U.S. moonshot began 50 years ago with a disaster

January 27, 2017

NASA commemorates the 50th anniversary of the deaths of the pioneers of the U.S. moonshot, astronauts Gus Grissom, Ed White and Roger Chaffee. The crew of Apollo 1, they perished in a flash fire in their space capsule on the launch pad at Cape Canaveral in Florida. The mistakes uncovered during the inquiry helped NASA to engineer safer Apollo missions on the way to the historic Moon landing of Jul 20, 1969.

The three astronauts may be honored by a new monument at Arlington National Cemetery in Virginia. The Apollo 1 Memorial Act was introduced in Congress in Sep 2016.,

They died on Jan 27, 1967, during preflight tests at the Kennedy Space Center for the first low-orbit flight of the new Apollo command and service module. Had the flight, set for Feb 21, happened, Flight Commander Grissom would have kept the module in orbit for 14 days, six more days than was needed to reach, land on and return from the Moon. Apollo 2 and Apollo 3 had already been scheduled. Apollo missions were suspended for 20 months after the accident, with Apollo 7 finally fulfilling the goals of Apollo 1.
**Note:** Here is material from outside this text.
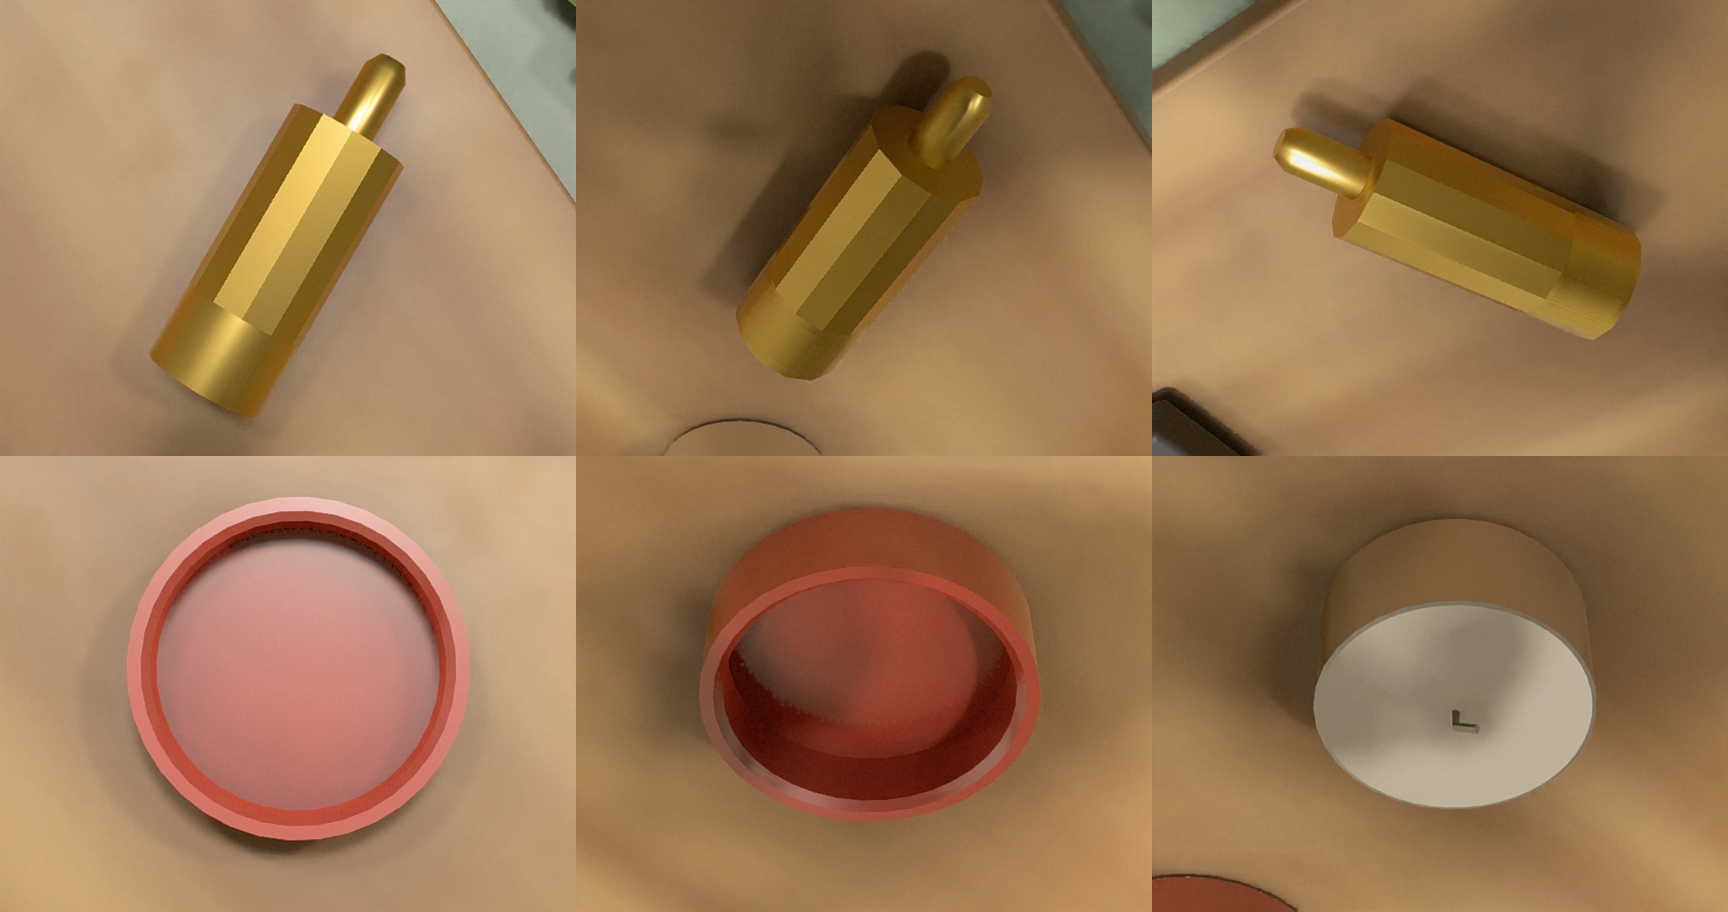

Apollos 11, 12, 14, 15, 16 and 17 landed astronauts on the Moon. The programme was retired with the 17th landing in Dec 1972.

The subsequent inquiry highlighted five major mistakes. Experts then and since have pointed to the Soviet Union’s lead in the space race as a contributing factor. The Soviets had launched Sputnik a decade earlier and had been racking up firsts in Space. NASA raced to be first to the Moon, with lapses that contributed to the the loss of Apollo 1.

According to NASA, “the Board’s investigation revealed many deficiencies in design and engineering, manufacture, and quality control. As a result of the investigation, major modifications in design, materials, and procedures were implemented.”

The safety changes helped save astronauts on the Apollo 13 mission, when an oxygen tank exploded en route to the moon in Apr 1970.

The Apollo 1 anniversary marks a solemn week at NASA, falling the day before the 31st anniversary of the Challenger explosion on Jan 28, 1986, in which seven astronauts died. Four days later marks the anniversary of the Columbia shuttle breakup of Feb 1, 2003, which killed another seven-strong team.